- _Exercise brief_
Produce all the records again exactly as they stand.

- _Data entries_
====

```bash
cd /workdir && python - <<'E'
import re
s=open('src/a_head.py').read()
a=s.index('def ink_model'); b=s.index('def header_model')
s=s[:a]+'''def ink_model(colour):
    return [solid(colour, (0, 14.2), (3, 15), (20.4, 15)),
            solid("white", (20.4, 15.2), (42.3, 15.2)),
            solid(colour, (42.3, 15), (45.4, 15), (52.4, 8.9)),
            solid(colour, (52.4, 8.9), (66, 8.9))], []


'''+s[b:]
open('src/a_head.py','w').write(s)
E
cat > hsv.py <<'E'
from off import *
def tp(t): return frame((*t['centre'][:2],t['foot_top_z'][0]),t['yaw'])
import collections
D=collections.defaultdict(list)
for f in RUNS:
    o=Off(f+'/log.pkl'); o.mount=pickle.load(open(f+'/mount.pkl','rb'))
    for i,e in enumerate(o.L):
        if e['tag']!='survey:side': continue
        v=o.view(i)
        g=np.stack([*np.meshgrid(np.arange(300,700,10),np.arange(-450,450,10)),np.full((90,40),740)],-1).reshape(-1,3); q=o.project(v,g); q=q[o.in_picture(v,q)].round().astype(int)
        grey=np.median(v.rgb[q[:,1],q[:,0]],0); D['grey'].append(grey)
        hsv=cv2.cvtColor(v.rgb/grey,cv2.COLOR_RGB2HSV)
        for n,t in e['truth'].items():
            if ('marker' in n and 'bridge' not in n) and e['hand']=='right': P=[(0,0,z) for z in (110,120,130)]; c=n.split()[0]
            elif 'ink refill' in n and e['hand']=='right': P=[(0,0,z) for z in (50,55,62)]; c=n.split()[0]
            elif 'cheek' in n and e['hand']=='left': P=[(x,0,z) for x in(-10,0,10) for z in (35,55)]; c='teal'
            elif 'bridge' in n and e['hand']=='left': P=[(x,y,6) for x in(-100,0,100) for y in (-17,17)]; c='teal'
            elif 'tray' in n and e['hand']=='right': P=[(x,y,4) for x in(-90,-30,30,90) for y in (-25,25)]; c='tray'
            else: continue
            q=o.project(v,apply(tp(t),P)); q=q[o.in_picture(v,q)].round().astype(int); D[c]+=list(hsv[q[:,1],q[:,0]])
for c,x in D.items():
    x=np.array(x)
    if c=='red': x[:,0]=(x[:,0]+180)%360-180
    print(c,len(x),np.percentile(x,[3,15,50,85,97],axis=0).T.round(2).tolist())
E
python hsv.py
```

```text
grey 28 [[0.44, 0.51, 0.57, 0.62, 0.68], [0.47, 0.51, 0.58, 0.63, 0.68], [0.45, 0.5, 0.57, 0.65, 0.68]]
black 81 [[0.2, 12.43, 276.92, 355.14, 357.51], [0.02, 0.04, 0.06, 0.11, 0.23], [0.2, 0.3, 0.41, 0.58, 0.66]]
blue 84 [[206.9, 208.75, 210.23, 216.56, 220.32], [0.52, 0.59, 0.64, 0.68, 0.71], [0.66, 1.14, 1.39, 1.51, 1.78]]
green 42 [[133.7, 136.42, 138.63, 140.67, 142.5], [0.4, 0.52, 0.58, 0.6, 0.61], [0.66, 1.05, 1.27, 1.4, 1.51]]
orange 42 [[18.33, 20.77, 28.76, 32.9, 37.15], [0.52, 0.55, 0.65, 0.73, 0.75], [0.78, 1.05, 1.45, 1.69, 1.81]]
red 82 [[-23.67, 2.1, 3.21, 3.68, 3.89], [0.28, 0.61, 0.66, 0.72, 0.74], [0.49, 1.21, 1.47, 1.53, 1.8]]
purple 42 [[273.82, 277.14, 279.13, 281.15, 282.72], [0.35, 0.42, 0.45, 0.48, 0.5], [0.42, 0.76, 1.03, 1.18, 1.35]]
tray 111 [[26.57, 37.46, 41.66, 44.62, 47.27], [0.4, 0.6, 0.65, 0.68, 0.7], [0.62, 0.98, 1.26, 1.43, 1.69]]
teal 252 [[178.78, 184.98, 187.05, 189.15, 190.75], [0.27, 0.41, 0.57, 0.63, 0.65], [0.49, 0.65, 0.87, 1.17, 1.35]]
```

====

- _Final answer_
```bash
cd /workdir && python - <<'E'
import re
s=open('src/a_head.py').read()
a=s.index('def ink_model'); b=s.index('def header_model')
s=s[:a]+'''def ink_model(colour):
    return [solid(colour, (0, 14.2), (3, 15), (20.4, 15)),
            solid("white", (20.4, 15.2), (42.3, 15.2)),
            solid(colour, (42.3, 15), (45.4, 15), (52.4, 8.9)),
            solid(colour, (52.4, 8.9), (66, 8.9))], []


'''+s[b:]
open('src/a_head.py','w').write(s)
E
cat > hsv.py <<'E'
from off import *
def tp(t): return frame((*t['centre'][:2],t['foot_top_z'][0]),t['yaw'])
import collections
D=collections.defaultdict(list)
for f in RUNS:
    o=Off(f+'/log.pkl'); o.mount=pickle.load(open(f+'/mount.pkl','rb'))
    for i,e in enumerate(o.L):
        if e['tag']!='survey:side': continue
        v=o.view(i)
        g=np.stack([*np.meshgrid(np.arange(300,700,10),np.arange(-450,450,10)),np.full((90,40),740)],-1).reshape(-1,3); q=o.project(v,g); q=q[o.in_picture(v,q)].round().astype(int)
        grey=np.median(v.rgb[q[:,1],q[:,0]],0); D['grey'].append(grey)
        hsv=cv2.cvtColor(v.rgb/grey,cv2.COLOR_RGB2HSV)
        for n,t in e['truth'].items():
            if ('marker' in n and 'bridge' not in n) and e['hand']=='right': P=[(0,0,z) for z in (110,120,130)]; c=n.split()[0]
            elif 'ink refill' in n and e['hand']=='right': P=[(0,0,z) for z in (50,55,62)]; c=n.split()[0]
            elif 'cheek' in n and e['hand']=='left': P=[(x,0,z) for x in(-10,0,10) for z in (35,55)]; c='teal'
            elif 'bridge' in n and e['hand']=='left': P=[(x,y,6) for x in(-100,0,100) for y in (-17,17)]; c='teal'
            elif 'tray' in n and e['hand']=='right': P=[(x,y,4) for x in(-90,-30,30,90) for y in (-25,25)]; c='tray'
            else: continue
            q=o.project(v,apply(tp(t),P)); q=q[o.in_picture(v,q)].round().astype(int); D[c]+=list(hsv[q[:,1],q[:,0]])
for c,x in D.items():
    x=np.array(x)
    if c=='red': x[:,0]=(x[:,0]+180)%360-180
    print(c,len(x),np.percentile(x,[3,15,50,85,97],axis=0).T.round(2).tolist())
E
python hsv.py
```

```text
grey 28 [[0.44, 0.51, 0.57, 0.62, 0.68], [0.47, 0.51, 0.58, 0.63, 0.68], [0.45, 0.5, 0.57, 0.65, 0.68]]
black 81 [[0.2, 12.43, 276.92, 355.14, 357.51], [0.02, 0.04, 0.06, 0.11, 0.23], [0.2, 0.3, 0.41, 0.58, 0.66]]
blue 84 [[206.9, 208.75, 210.23, 216.56, 220.32], [0.52, 0.59, 0.64, 0.68, 0.71], [0.66, 1.14, 1.39, 1.51, 1.78]]
green 42 [[133.7, 136.42, 138.63, 140.67, 142.5], [0.4, 0.52, 0.58, 0.6, 0.61], [0.66, 1.05, 1.27, 1.4, 1.51]]
orange 42 [[18.33, 20.77, 28.76, 32.9, 37.15], [0.52, 0.55, 0.65, 0.73, 0.75], [0.78, 1.05, 1.45, 1.69, 1.81]]
red 82 [[-23.67, 2.1, 3.21, 3.68, 3.89], [0.28, 0.61, 0.66, 0.72, 0.74], [0.49, 1.21, 1.47, 1.53, 1.8]]
purple 42 [[273.82, 277.14, 279.13, 281.15, 282.72], [0.35, 0.42, 0.45, 0.48, 0.5], [0.42, 0.76, 1.03, 1.18, 1.35]]
tray 111 [[26.57, 37.46, 41.66, 44.62, 47.27], [0.4, 0.6, 0.65, 0.68, 0.7], [0.62, 0.98, 1.26, 1.43, 1.69]]
teal 252 [[178.78, 184.98, 187.05, 189.15, 190.75], [0.27, 0.41, 0.57, 0.63, 0.65], [0.49, 0.65, 0.87, 1.17, 1.35]]
```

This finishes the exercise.